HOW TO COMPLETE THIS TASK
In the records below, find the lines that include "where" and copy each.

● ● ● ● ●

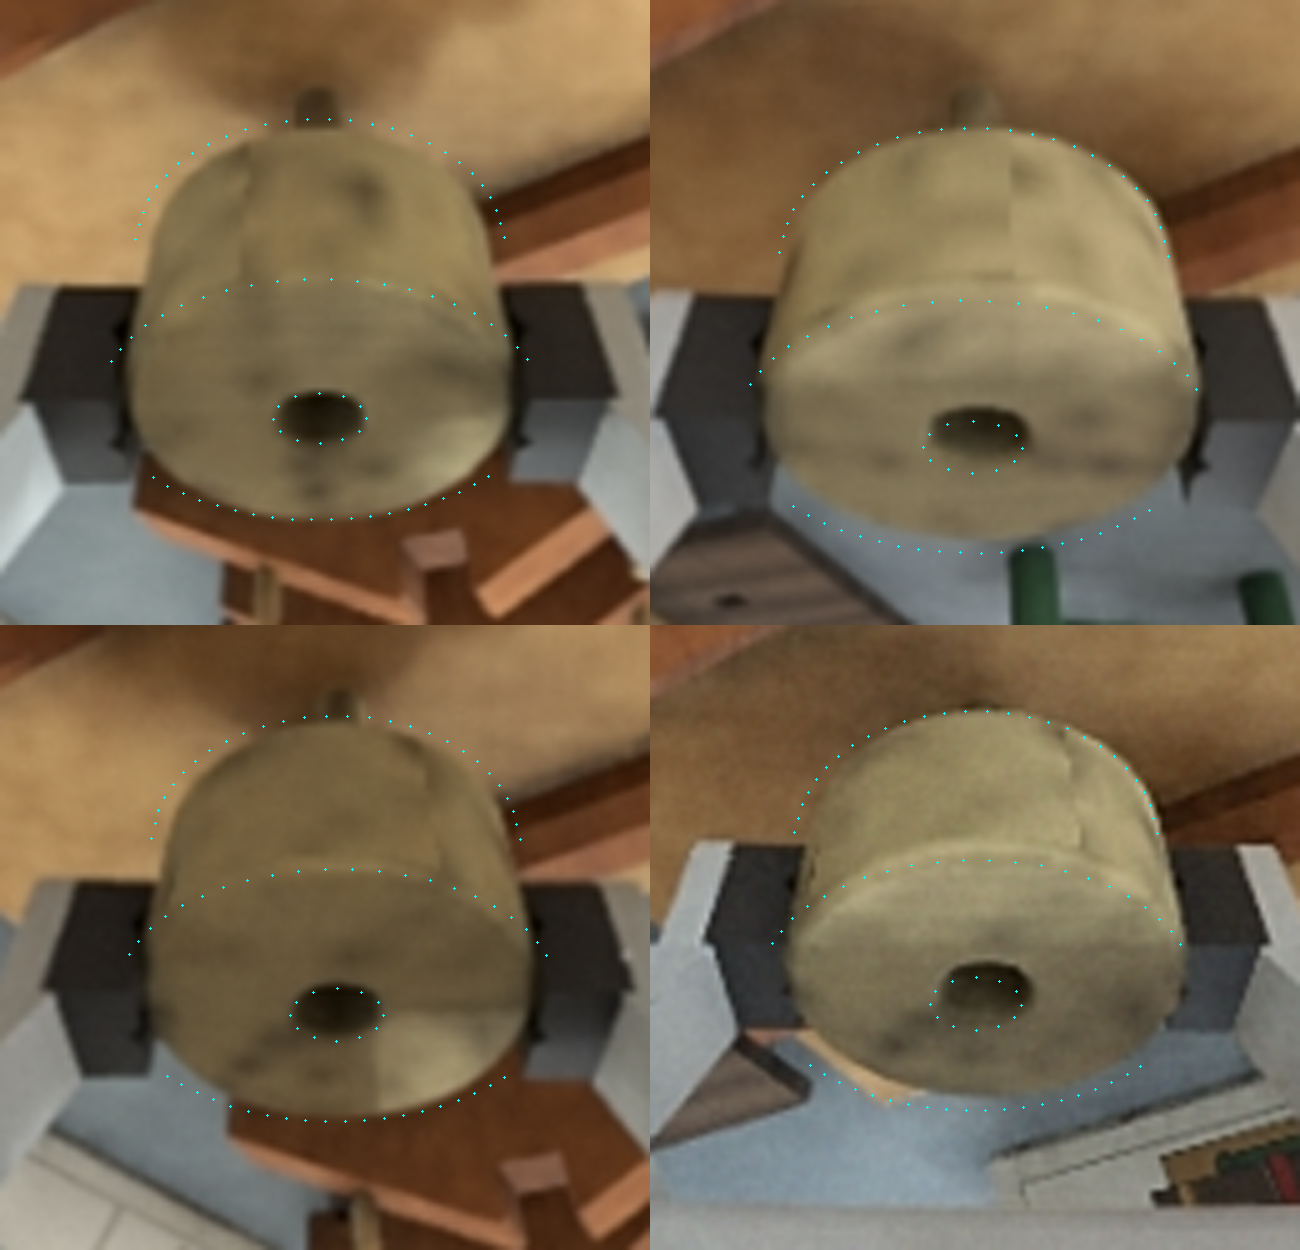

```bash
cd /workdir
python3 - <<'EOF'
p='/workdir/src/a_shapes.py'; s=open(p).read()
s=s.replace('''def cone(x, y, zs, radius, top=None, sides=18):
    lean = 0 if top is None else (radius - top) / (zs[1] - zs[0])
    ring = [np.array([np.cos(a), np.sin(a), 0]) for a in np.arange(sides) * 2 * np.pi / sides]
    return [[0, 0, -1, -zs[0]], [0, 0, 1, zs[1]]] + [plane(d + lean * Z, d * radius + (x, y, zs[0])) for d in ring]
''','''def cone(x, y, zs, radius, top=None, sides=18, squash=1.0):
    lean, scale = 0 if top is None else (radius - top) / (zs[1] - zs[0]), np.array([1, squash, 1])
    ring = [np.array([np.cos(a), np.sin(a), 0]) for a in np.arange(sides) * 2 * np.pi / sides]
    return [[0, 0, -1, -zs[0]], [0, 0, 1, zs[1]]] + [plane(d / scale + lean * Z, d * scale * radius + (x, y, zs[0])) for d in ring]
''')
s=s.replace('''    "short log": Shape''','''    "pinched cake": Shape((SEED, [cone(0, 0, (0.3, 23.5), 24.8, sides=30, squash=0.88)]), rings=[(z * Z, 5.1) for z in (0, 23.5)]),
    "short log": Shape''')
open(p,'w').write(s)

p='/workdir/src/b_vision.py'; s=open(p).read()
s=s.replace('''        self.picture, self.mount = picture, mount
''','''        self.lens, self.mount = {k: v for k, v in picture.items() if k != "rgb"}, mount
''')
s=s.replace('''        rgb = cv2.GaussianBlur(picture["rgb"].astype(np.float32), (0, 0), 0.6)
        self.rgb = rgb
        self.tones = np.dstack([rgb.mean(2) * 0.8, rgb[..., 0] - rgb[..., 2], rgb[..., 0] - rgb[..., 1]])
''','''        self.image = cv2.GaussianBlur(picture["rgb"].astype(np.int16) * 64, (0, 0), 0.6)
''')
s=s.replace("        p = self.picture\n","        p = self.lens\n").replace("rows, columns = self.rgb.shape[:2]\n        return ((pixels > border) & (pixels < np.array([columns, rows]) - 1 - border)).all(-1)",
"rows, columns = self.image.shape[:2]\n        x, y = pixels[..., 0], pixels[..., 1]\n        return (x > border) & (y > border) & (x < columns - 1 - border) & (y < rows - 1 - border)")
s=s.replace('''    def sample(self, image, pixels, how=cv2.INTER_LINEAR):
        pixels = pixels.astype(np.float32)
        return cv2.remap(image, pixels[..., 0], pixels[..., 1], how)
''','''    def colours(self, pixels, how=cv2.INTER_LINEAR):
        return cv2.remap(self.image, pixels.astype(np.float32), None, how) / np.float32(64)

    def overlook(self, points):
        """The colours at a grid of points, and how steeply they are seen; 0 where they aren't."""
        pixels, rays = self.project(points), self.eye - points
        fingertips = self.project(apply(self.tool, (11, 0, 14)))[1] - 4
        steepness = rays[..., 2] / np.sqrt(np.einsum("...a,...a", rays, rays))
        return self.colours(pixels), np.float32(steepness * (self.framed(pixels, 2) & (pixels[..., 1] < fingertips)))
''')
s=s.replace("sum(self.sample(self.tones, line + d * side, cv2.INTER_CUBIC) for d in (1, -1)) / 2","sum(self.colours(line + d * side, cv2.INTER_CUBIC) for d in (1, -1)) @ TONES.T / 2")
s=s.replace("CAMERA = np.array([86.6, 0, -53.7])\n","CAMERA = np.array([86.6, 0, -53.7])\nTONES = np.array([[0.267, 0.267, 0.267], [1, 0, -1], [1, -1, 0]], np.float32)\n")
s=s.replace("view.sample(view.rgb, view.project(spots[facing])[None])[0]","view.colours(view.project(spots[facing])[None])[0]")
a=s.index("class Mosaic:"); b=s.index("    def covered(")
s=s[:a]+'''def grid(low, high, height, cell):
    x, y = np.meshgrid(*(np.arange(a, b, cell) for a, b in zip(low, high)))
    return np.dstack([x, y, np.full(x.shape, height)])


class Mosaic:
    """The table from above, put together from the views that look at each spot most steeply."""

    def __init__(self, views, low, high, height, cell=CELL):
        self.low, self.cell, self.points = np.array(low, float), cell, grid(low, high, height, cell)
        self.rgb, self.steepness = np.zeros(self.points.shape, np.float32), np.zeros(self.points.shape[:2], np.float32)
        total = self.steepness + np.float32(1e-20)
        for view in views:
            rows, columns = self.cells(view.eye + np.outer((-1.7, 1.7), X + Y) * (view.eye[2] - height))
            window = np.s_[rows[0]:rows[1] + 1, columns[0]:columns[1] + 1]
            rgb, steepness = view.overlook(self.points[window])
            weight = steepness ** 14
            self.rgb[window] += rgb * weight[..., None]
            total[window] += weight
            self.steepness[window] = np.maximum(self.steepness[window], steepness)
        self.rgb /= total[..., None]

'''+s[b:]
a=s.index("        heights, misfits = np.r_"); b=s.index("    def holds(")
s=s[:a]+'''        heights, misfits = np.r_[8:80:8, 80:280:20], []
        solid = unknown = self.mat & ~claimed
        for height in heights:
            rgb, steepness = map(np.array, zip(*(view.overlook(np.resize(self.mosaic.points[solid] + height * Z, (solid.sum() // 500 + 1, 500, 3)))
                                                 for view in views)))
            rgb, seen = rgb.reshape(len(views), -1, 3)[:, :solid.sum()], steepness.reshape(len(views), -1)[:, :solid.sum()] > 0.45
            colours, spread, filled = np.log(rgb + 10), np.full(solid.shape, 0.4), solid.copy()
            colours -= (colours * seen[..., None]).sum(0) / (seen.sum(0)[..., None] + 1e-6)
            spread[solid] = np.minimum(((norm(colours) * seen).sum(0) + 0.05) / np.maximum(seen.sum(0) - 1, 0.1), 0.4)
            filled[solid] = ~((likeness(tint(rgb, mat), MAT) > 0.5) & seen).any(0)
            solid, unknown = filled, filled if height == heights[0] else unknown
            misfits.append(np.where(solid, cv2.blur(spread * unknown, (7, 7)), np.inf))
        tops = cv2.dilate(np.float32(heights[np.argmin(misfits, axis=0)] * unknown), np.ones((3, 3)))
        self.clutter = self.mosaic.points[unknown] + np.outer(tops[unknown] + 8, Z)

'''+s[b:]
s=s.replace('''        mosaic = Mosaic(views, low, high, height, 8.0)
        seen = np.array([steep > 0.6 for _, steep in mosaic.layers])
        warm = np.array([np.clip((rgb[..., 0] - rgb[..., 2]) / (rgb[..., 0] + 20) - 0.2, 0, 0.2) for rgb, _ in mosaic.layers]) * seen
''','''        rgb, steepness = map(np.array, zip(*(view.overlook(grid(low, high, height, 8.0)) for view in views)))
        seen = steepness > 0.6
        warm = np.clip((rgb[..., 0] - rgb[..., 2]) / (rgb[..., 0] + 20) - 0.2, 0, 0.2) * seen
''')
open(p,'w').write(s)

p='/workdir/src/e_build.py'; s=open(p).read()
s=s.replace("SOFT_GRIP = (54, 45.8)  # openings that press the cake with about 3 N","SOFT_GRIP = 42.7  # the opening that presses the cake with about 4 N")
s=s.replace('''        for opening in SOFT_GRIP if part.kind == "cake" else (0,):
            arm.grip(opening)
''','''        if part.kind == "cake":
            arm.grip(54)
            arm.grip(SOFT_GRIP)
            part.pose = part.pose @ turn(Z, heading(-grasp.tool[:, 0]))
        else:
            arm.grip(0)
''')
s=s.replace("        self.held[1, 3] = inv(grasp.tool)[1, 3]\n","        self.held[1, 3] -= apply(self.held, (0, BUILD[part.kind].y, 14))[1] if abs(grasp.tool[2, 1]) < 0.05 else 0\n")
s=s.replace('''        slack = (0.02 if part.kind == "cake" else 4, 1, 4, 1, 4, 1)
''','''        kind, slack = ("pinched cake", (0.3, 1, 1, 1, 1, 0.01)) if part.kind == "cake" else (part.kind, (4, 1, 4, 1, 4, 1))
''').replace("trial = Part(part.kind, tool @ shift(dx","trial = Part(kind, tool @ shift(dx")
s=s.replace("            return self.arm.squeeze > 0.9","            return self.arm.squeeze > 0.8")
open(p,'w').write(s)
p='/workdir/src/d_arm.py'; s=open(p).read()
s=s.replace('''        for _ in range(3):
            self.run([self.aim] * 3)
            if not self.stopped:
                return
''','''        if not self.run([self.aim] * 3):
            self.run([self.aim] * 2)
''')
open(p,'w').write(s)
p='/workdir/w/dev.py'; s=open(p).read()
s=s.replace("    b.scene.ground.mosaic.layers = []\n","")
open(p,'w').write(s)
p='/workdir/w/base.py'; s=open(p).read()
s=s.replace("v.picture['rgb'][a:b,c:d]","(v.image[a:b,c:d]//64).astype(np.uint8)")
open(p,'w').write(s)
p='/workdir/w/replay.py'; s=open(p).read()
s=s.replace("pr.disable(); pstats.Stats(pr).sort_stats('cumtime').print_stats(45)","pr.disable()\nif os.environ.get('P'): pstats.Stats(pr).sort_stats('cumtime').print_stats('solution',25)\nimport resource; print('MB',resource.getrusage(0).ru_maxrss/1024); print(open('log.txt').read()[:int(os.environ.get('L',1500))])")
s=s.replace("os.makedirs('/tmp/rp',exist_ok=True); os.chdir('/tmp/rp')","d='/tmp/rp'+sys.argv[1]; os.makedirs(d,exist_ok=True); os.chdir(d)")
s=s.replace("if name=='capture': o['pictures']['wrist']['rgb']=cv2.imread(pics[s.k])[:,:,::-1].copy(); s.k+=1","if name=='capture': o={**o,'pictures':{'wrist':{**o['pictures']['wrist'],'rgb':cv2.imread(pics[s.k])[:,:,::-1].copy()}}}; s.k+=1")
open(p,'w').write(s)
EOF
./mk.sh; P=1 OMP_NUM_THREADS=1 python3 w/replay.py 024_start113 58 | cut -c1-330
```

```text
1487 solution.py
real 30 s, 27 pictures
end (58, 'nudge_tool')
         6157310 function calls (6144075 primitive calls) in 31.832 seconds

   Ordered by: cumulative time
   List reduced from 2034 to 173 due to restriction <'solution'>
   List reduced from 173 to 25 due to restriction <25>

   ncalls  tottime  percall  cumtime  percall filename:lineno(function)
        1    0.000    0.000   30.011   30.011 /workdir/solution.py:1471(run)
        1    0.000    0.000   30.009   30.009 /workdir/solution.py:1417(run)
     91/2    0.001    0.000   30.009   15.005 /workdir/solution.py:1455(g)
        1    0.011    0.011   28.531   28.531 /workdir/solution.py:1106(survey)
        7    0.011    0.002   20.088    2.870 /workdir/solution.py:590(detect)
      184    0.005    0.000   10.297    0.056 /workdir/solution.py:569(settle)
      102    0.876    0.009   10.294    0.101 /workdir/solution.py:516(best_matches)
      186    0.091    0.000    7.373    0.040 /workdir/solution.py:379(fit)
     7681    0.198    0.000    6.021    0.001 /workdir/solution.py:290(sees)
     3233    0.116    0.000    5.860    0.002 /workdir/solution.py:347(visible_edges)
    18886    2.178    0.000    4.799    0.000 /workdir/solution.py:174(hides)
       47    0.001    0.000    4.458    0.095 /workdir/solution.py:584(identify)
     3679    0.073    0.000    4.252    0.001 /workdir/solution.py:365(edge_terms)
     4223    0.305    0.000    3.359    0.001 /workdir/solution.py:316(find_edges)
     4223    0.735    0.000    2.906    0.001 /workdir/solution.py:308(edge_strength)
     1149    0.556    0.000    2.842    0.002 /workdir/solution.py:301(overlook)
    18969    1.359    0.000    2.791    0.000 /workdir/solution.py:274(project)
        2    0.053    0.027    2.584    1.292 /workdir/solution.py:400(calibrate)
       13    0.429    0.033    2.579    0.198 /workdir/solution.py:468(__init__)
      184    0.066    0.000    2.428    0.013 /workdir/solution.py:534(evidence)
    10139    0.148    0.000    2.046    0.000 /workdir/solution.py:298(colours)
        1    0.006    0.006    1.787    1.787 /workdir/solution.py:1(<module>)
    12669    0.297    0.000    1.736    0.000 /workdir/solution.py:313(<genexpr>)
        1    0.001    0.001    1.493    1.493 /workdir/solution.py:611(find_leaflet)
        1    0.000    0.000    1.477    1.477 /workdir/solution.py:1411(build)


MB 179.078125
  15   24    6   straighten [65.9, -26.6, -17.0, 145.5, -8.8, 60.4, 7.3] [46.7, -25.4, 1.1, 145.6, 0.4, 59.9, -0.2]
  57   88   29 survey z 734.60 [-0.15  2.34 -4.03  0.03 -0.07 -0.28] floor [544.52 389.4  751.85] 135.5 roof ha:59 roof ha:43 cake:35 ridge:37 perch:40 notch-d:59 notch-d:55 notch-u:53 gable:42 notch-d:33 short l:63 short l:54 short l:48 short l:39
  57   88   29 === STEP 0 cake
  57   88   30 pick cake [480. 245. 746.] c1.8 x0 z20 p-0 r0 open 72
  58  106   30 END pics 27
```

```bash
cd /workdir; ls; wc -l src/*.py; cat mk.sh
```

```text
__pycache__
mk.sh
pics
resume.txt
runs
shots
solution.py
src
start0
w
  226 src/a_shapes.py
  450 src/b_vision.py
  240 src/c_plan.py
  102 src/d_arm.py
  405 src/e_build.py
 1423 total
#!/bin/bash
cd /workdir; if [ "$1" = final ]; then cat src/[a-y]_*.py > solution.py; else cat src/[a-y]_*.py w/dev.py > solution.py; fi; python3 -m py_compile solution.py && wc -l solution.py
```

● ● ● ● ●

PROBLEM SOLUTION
        """The colours at a grid of points, and how steeply they are seen; 0 where they aren't."""
            misfits.append(np.where(solid, cv2.blur(spread * unknown, (7, 7)), np.inf))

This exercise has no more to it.